Mit einem eher komplex anmutenden Modell werden hingegen Kund*innen von Knuspr konfrontiert. Die E-Food-Tochter von Rohlik hat sich im Großraum München und im Rhein-Main-Gebiet gut positioniert, musste aber seit seinem Deutschland-Start mehrfach an den Lieferbedingungen schrauben. Die oft sehr schnell aufeinander folgenden oder wieder zurückgezogenen Änderungen sorgen immer wieder für Verwirrung in den ohnehin recht unübersichtlichen Lieferkosten des Food & Delivery Players.

So wurde eine Verdopplung der Small Order Fee nach zwei Tagen rückgängig gemacht. Anfang April wurde zudem der Mindestbestellwert gesenkt, nachdem Knuspr umfangreiche Kundenbefragungen durchgeführt hatte. So soll die Anzahl von kleineren Einkäufen unter der Woche erhöht werden. Die Kosten für eine Lieferung unter einem Warenkorb von 89 Euro unterscheiden sich allerdings nach wie vor von Wochentag zu Wochentag und Zeitfenster zu Zeitfenster.

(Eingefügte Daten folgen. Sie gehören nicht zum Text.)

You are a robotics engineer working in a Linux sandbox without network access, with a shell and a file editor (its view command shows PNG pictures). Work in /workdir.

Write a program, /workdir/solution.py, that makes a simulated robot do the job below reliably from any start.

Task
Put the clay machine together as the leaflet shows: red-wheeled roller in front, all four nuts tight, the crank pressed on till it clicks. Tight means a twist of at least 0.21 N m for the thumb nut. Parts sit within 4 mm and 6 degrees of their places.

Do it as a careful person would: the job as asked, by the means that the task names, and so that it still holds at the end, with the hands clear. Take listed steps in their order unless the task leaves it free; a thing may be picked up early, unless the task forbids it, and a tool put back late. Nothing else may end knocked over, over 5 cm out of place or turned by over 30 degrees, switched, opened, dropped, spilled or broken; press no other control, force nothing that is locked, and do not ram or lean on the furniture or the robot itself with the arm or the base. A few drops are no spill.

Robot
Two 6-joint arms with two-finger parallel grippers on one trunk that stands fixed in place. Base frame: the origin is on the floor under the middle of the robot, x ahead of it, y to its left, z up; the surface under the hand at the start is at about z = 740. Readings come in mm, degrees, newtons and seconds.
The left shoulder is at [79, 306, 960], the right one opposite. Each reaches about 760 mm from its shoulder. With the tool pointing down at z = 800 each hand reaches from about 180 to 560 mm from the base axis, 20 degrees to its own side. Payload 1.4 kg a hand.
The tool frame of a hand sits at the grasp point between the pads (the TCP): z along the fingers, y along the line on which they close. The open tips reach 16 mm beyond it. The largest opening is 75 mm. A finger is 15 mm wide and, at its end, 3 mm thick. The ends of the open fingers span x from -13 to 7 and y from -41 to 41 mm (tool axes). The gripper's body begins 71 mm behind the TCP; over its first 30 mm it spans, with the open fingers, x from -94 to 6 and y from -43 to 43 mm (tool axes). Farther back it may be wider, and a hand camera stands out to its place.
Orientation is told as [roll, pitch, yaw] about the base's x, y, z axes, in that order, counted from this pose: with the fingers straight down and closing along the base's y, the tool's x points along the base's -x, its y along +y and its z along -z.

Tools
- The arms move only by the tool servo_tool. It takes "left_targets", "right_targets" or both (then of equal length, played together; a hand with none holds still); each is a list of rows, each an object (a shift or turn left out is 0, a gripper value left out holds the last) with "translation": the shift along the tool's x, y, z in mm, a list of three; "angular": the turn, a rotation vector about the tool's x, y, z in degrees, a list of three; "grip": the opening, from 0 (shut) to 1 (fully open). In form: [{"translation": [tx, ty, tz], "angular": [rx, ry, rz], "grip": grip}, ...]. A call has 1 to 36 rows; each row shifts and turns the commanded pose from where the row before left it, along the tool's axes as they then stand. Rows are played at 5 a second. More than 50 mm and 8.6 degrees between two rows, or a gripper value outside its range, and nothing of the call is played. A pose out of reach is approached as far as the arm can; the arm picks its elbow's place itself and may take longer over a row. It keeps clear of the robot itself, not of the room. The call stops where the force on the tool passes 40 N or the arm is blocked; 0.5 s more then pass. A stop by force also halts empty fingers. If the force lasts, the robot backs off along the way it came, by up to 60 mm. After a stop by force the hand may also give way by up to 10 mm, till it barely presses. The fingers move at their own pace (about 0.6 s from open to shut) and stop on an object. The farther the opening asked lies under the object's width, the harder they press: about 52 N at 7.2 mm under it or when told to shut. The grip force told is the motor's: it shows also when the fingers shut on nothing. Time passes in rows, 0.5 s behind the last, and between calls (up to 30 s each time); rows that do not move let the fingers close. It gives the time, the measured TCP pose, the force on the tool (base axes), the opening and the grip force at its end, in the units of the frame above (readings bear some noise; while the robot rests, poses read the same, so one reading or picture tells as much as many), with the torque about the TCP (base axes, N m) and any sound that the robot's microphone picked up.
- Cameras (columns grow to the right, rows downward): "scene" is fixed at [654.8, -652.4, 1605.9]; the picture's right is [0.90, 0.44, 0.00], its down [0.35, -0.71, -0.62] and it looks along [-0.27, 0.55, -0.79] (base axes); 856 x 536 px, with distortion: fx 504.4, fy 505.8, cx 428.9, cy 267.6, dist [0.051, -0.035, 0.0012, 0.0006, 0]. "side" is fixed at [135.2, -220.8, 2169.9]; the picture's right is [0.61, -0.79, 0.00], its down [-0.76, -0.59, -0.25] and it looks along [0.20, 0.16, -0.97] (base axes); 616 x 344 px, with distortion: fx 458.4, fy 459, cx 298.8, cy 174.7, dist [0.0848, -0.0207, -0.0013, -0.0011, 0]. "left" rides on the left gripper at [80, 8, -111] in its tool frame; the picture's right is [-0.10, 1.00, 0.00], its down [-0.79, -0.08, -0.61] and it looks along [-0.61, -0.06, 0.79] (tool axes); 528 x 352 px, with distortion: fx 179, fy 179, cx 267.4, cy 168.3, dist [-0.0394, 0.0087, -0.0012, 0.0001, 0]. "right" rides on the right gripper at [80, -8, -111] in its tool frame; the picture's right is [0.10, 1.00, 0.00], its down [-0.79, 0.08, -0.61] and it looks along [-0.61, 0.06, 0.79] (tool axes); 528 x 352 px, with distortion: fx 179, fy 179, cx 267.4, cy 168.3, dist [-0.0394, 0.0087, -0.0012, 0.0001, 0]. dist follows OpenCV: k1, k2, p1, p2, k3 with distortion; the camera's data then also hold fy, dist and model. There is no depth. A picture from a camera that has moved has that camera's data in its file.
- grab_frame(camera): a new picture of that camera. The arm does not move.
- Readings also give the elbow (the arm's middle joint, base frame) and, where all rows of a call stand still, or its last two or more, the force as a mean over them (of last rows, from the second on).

Und auch amazon Fresh, ohnehin nur von Prime-Kund*innen nutzbar, hatte Ende Januar nicht nur den Mindestbestellwert erhöht, sondern zusätzliche Gebühren eingeführt. Zu Lieferzeiten mit besonders hoher Nachfrage konnten Nutzer*innen dann, je nach Wochentag und Zeitpunkt, eine höhere Rechnung begutachten. Dieses Konzept überlebte dann wenig überraschend nur einige Wochen. Komplizierte Lieferbedingungen sind nunmal kein gutes Accessoires für ein wackeliges Standing im Lebensmittelhandel.

 

 

Der Wald darf nicht hinter den Bäumen verschwinden

 

Auch wenn hier nur ein halbes Dutzend Beispiele genannt wurden, so lässt sich doch ein Muster erkennen: auch wenn eine kostenfreie Lieferung das Armdrücken immer gewinnen wird, so sind Kund*innen doch bereit Lieferkosten für Komfort, Nachaltigkeit und Qualität zu bezahlen. Problematisch wird es dann, wenn etwaige Gebühren ins Unverhältnismäßige lappen oder der Wald vor lauter Bäumen nicht mehr zu sehen ist. Anfallende Lieferkosten in Food & Delivery müssen zudem für Kund*innen nachvollziehbar sein, der Hintergrund deutlich, die Zusammensetzung logisch. Und sobald für die Lieferung und den Lieferzeitpunkt des Wocheneinkaufs mit dem Tabellenprogramm der Wahl gearbeitet werden muss, leidet der Komfort. Und dann ist der Weg zum nächsten Supermarkt vielleicht doch nicht mehr so weit.